Abstract Drug resistance is frequently developing during treatment of cancer patients. Intracellular drug uptake is one of the important characteristics to understand mechanism of drug resistance. However, the heterogeneity of cancer cells requires the investigation of drug uptake at the single cell level. Here, we developed a microfluidic device for parallel probing of drug uptake. We combined a v‐type valve and peristaltic pumping to select individual cells from a pool of prostate cancer cells (PC3) and place them successively in separate cell chambers in which they were exposed to the drug. Six different concentrations of doxorubicin, a naturally fluorescent anti‐cancer drug, were created in loop‐shaped reactors and exposed to the cell in closed 2 nL volume chambers. Monitoring every single cell over time in 18 parallel chambers revealed increased intracellular fluorescence intensity according to the dose of doxorubicin, as well as nuclear localization of the fluorescent drug after 2 h of incubation. The herein proposed technology demonstrated a first series of proof of concept experiments and it shows high potential to use for probing drug sensitivity of single cancer cell.
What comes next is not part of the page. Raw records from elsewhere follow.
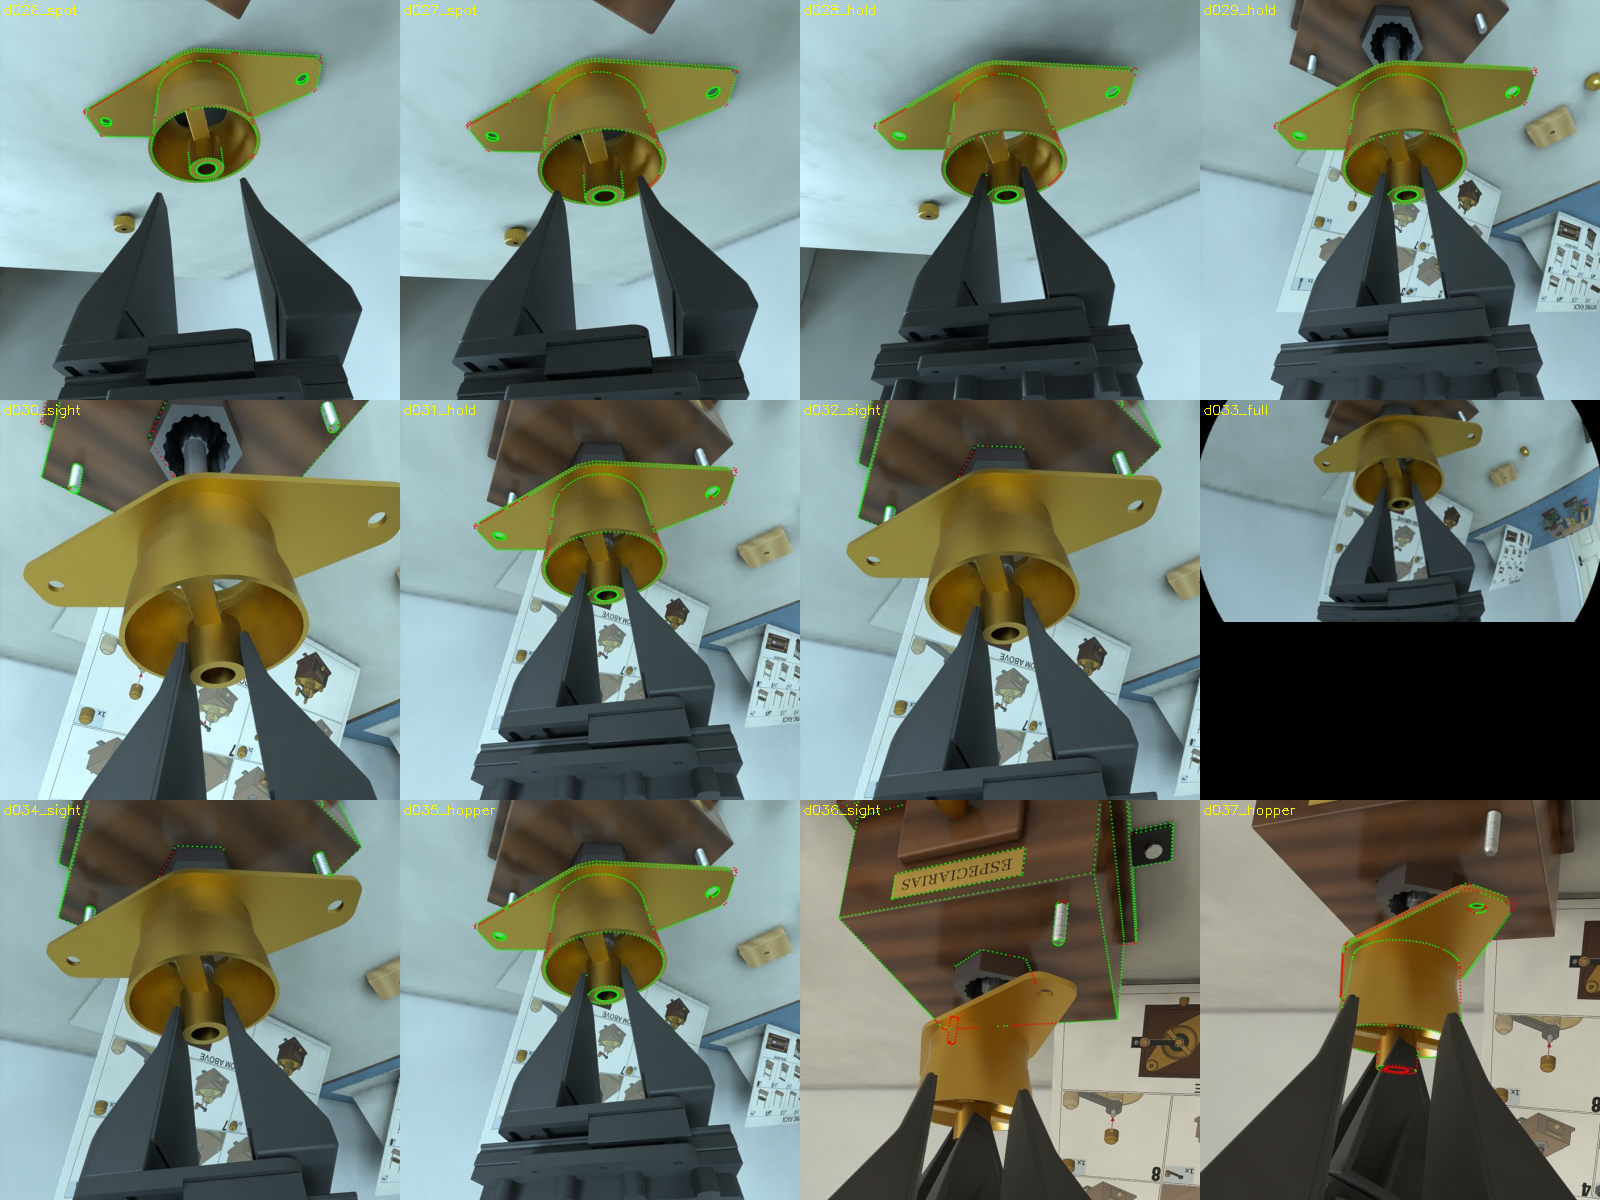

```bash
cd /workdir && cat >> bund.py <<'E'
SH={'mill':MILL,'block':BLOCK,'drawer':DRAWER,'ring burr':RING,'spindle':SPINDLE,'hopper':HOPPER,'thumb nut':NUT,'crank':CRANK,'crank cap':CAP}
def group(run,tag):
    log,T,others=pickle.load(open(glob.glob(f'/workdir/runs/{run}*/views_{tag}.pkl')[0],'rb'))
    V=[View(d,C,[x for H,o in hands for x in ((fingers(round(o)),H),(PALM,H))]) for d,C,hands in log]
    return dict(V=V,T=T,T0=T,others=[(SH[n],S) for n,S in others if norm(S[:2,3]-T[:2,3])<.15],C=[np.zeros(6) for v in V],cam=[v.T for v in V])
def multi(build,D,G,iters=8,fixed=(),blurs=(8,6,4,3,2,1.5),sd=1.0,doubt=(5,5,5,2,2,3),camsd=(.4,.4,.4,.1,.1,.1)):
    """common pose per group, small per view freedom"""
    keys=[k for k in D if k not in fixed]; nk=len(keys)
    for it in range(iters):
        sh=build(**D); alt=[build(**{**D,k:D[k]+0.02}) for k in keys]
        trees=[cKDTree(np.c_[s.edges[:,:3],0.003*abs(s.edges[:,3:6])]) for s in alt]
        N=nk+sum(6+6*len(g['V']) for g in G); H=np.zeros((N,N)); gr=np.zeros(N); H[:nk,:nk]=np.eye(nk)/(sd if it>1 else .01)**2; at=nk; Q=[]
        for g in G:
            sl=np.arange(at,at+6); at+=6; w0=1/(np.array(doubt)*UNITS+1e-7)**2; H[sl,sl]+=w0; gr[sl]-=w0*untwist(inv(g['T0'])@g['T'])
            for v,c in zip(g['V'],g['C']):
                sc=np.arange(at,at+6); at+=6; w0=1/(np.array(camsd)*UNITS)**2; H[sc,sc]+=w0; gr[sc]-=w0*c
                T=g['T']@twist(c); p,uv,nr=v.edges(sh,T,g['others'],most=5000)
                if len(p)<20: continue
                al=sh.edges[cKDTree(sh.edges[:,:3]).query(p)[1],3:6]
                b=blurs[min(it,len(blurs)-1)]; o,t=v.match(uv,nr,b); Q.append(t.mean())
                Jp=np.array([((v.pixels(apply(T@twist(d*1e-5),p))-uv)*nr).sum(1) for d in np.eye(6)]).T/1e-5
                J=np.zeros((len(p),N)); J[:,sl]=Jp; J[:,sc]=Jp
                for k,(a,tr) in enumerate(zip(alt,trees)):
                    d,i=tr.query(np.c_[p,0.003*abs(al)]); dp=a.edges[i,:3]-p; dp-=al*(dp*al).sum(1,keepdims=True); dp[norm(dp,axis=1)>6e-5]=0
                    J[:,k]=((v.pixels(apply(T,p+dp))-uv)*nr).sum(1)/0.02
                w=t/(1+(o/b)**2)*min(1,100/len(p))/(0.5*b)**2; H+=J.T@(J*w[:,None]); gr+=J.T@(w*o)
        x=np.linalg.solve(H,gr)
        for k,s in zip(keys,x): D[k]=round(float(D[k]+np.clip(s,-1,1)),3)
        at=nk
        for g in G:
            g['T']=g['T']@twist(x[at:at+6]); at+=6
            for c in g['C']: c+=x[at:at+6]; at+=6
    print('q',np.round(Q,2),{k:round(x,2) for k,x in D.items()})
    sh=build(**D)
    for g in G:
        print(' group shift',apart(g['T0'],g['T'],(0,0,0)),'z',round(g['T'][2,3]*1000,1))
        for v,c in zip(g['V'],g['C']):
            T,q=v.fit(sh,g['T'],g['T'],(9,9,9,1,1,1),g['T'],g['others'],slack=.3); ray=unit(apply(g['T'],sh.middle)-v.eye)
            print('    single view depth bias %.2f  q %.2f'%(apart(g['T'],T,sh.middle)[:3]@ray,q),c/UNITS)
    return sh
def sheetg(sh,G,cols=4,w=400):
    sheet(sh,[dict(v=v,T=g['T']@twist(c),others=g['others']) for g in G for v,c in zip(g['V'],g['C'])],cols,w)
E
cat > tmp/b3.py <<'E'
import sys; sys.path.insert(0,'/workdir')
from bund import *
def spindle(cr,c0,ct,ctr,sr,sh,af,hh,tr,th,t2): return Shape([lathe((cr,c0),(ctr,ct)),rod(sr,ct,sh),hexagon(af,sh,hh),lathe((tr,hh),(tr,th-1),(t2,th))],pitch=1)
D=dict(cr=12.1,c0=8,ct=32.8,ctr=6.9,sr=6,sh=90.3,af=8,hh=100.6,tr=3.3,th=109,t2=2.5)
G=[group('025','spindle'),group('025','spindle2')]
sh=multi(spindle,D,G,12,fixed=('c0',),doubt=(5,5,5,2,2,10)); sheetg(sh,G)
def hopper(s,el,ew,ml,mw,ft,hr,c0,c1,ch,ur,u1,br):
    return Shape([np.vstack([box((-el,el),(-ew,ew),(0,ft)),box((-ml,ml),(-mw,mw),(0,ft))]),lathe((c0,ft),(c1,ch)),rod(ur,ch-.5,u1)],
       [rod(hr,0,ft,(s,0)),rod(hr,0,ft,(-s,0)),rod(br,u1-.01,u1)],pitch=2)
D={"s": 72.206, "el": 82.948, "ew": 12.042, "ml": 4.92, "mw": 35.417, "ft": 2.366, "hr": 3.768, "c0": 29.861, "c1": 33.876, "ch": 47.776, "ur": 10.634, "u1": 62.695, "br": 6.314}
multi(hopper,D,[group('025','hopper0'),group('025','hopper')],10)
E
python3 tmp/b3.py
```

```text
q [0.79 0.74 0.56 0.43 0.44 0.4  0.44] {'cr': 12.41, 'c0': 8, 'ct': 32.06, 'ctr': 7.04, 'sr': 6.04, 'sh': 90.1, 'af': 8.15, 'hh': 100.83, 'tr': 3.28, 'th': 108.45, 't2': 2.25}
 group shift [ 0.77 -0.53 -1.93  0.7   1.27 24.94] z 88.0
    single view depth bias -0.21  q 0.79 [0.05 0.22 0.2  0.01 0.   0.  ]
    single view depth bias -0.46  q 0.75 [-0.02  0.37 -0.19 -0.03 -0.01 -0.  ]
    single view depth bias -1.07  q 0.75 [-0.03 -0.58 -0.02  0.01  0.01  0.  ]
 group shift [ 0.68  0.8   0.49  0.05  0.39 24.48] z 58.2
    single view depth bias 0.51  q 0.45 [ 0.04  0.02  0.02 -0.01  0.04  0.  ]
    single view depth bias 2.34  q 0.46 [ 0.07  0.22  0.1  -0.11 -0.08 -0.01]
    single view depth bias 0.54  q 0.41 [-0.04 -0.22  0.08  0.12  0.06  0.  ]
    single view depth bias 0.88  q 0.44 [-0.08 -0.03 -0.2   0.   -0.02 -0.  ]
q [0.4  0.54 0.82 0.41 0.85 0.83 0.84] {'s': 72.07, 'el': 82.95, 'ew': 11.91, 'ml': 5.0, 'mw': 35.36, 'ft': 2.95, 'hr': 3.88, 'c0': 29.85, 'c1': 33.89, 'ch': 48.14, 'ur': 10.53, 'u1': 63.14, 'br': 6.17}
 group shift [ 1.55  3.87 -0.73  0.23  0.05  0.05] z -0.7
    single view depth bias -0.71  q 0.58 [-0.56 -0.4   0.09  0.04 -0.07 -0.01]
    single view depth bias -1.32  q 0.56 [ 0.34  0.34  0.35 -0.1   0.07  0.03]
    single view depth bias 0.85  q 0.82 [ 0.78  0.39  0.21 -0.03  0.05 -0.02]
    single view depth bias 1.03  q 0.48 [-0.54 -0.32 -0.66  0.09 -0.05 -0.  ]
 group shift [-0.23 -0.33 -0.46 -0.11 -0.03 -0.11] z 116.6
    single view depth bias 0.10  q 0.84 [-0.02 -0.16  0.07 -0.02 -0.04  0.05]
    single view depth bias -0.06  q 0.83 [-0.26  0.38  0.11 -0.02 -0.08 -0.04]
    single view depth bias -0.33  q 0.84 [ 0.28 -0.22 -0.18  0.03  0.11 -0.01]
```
机译:摘要毒性抗药性在癌症患者的治疗过程中经常发展。细胞内药物吸收是理解耐药机制的重要特征之一。然而,癌细胞的异质性需要调查单细胞水平的药物吸收。在这里,我们开发了一种用于平行探测药物摄取的微流体装置。我们组合V型阀门和蠕动泵送以从前列腺癌细胞(PC3)中选择单个细胞,并在其暴露于药物的单独细胞室中依次将它们置位。在环形反应器中产生六种不同浓度的多柔比星,天然荧光抗癌药物,并在封闭的2个NL体积室中暴露于细胞。在18个平行室中监测每个单个细胞随时间透露根据多柔比星的剂量增加的细胞内荧光强度,以及在孵育2小时后的荧光药物的核定位。本文所提出的技术证明了概念实验的第一系列证明,并且它显示出用于探测单癌细胞的药物敏感性的高潜力。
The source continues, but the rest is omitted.